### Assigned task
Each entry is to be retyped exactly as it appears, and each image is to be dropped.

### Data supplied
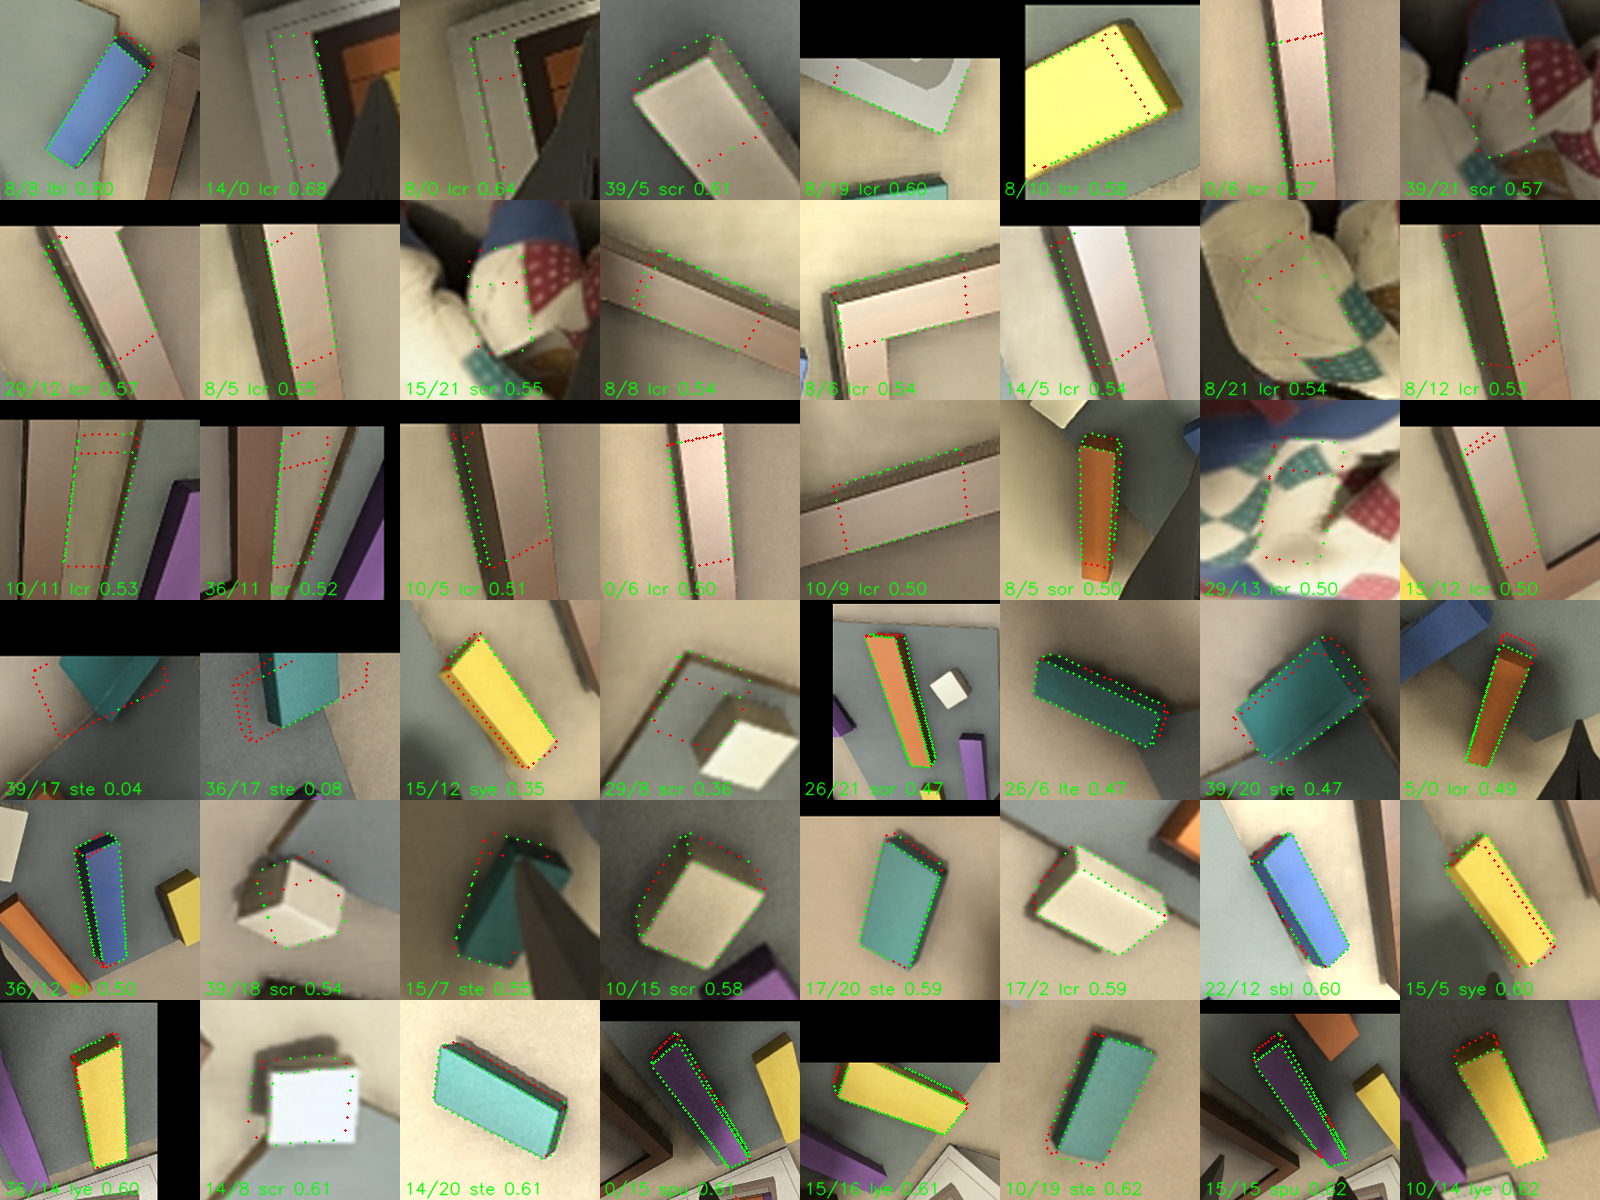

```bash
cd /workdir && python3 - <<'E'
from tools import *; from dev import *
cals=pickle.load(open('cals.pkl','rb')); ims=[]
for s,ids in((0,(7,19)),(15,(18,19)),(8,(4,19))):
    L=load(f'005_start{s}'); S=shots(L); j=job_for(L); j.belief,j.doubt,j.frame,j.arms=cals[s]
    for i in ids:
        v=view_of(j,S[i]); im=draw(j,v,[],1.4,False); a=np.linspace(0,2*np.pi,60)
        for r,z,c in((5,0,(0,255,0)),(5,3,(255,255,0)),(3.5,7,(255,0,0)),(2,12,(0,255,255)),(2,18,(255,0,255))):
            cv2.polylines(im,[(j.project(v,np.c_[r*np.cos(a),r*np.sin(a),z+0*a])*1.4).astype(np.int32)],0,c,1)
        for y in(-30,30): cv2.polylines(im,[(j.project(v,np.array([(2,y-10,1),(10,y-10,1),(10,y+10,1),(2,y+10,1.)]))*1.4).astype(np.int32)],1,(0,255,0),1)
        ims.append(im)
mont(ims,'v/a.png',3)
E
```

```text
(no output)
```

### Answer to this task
```bash
cd /workdir && python3 - <<'E'
from tools import *; from dev import *
cals=pickle.load(open('cals.pkl','rb')); ims=[]
for s,ids in((0,(7,19)),(15,(18,19)),(8,(4,19))):
    L=load(f'005_start{s}'); S=shots(L); j=job_for(L); j.belief,j.doubt,j.frame,j.arms=cals[s]
    for i in ids:
        v=view_of(j,S[i]); im=draw(j,v,[],1.4,False); a=np.linspace(0,2*np.pi,60)
        for r,z,c in((5,0,(0,255,0)),(5,3,(255,255,0)),(3.5,7,(255,0,0)),(2,12,(0,255,255)),(2,18,(255,0,255))):
            cv2.polylines(im,[(j.project(v,np.c_[r*np.cos(a),r*np.sin(a),z+0*a])*1.4).astype(np.int32)],0,c,1)
        for y in(-30,30): cv2.polylines(im,[(j.project(v,np.array([(2,y-10,1),(10,y-10,1),(10,y+10,1),(2,y+10,1.)]))*1.4).astype(np.int32)],1,(0,255,0),1)
        ims.append(im)
mont(ims,'v/a.png',3)
E
```

```text
(no output)
```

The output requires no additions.